Helen qui s'approprie Joy. Joy qui revit par Helen. L'idée pourrait paraître malsaine, déplacée et irrespectueuse envers le drame de cette disparition sans explications, ni retrouvailles heureuses. Mais bien au contraire, on est charmé par ce dédoublement troublant qui s'offre à nous et on se perd à notre tour peu à peu entre les deux identités: Helen porte dans tous les plans le blouson jaune, même lorsqu'elle ne participe pas à la reconstitution, Helen demande au petit ami de lui dire les mots qu'il aurait dit à Joy, Helen accepte de partager le canapé avec les parents désolés mais Helen reste tout de même Helen, décide de faire jour sur son passé et ses origines et finalement, quand on voit ce qu'elle affronte: un père parti après sa naissance, une mère qui l'a abandonnée... on comprend son investissement en Joy, on comprend que ce faux double de Joy, gauche et plus modeste, n'aide pas seulement les parents mais que Helen aussi y trouve une survie à sa solitude, une force pour affronter ses 18 ans, et donc la vérité, et donc la vie tout simplement. Et d'ailleurs, Helen parle à Joy et on peut noter l'usage justifié et consistant de la voix off, et elle ne nie pas l'existence de celle-ci mais nous confie qu'elle pense que Joy va revenir quand elle sera plus forte et que les portes de chez elle restent ouvertes pour son retour. De même que les très nombreux et lents plans de Helen-Joy se promenant dans la forêt, s'allongeant au milieu des herbes et dans les feuilles, comme un corps caché qui referait surface, redonne de l'épaisseur au fantôme Joy et la rend plus présente que jamais, plus que dans la scène d'ouverture, où la caméra n'ose l'approcher et la filme de dos.

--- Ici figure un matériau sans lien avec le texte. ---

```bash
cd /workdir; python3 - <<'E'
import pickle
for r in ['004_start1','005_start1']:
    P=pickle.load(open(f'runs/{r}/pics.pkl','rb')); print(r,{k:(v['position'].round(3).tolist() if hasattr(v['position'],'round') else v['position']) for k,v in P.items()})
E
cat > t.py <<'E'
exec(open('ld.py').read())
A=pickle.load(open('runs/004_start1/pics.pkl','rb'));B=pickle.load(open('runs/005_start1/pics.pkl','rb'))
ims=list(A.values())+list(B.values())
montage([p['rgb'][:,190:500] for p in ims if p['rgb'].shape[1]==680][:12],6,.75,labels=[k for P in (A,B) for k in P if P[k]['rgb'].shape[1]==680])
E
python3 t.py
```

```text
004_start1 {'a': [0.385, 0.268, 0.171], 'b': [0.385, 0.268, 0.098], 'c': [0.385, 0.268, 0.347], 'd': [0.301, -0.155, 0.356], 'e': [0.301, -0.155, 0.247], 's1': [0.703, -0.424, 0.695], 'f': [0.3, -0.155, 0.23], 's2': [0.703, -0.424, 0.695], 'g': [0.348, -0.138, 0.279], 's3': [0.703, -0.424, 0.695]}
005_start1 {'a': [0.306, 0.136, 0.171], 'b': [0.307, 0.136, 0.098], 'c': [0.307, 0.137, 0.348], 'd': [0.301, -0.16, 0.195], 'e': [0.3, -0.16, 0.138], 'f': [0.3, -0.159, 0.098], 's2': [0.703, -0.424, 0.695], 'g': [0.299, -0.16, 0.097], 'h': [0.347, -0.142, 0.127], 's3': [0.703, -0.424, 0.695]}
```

Helen est un film déroutant sur l'absence mais plus particulièrement sur le poids qu'entraîne l'absence de quelqu'un dans la vie de ses proches. La disparition en elle-même occupe deux courtes séquences comme la succession de gros plans sur les cartons numérotés des traces de Joy volatilisée. Mais tout le film, par un montage lent, contemplatif et une musique mystérieuse, est marqué par une lourdeur, une tension larvée, contenue mais qui emplit le cadre, les espaces vides, l'air pur, les scènes quotidiennes. Même la contre plongée récurrente des branches d'arbre qui dissimulent le ciel provoque un mélange de suffocation et de pureté céleste, mélange qui résume parfaitement la relation entre ces deux adolescentes qui ne se fréquentaient pas et qui se retrouvent liées par cette identité double qui permet à l'une de rester dans les mémoires et à l'autre de combler l'absence d'attention et de tendresse dont elle souffre depuis son enfance. On ne sait jamais si on bascule vers le malaise devant cette appropriation d'identité ou plutôt vers l'adhésion totale à cette fille audacieuse et qui n'a pas peur de se confronter à un fantôme à la vie dorée. On se laisse simplement bercer par la musique enivrante et habiter par cette sensation d'angoisse doucereuse.